41
#!/usr/bin/python3.2
import sys

def match_text(pattern):
    line = (yield)
    if pattern in line:
        print(line)

x = match_text('apple')
x.next()

for line in input('>>>> '):
    if x.send(line):
        print(line)

x.close()

This is a coroutine but Python3.2 sees it as a generator - why? What is going on here? I'm referring to Python Essential Reference by David Beazeley pg:20.

To quote the relevant section:

Normally, functions operate on a single set of input arguments. However, a function can
also be written to operate as a task that processes a sequence of inputs sent to
it.This type of function is known as a coroutine and is created by using the yield 
statement as an expression (yield) as shown in this example:
 def print_matches(matchtext):
   print "Looking for", matchtext
   while True:
     line = (yield)       # Get a line of text
     if matchtext in line:
       print line

To use this function, you first call it, advance it to the first (yield), and then 
start sending data to it using send(). For example:
>>> matcher = print_matches("python")
>>> matcher.next() # Advance to the first (yield)
Looking for python
>>> matcher.send("Hello World")
>>> matcher.send("python is cool")
python is cool
>>> matcher.send("yow!")
>>> matcher.close() # Done with the matcher function call

Why doesn't my code work - not that DB's works..

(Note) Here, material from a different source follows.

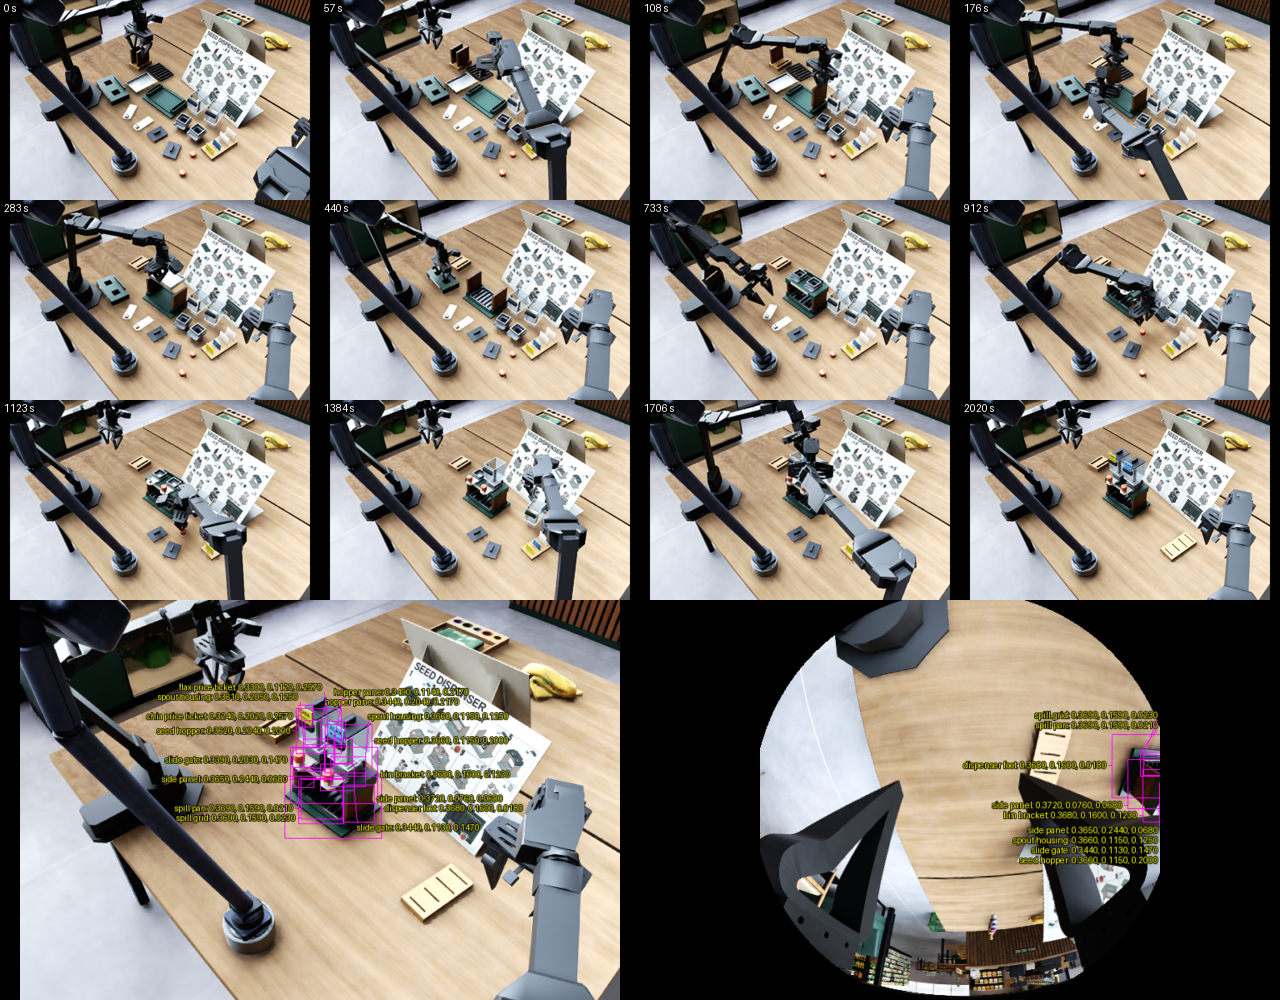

deathstar> python3.2 xxx   
Traceback (most recent call last):
  File "xxx", line 9, in <module>
    matcher.next() # Advance to the first (yield)
AttributeError: 'generator' object has no attribute 'next'
  • 4
    Duplicate of http://stackoverflow.com/questions/12274606/theres-no-next-function-in-a-yield-generator-in-python-3 – Brave Sir Robin Feb 07 '14 at 08:04
  • Possible duplicate of [there's no next() function in a yield generator in python 3](https://stackoverflow.com/questions/12274606/theres-no-next-function-in-a-yield-generator-in-python-3) – Thomas Ayling May 21 '18 at 10:34

3 Answers3

68

You're getting thrown off by the error message; type-wise, Python doesn't make a distinction - you can .send to anything that uses yield, even if it doesn't do anything with the sent value internally.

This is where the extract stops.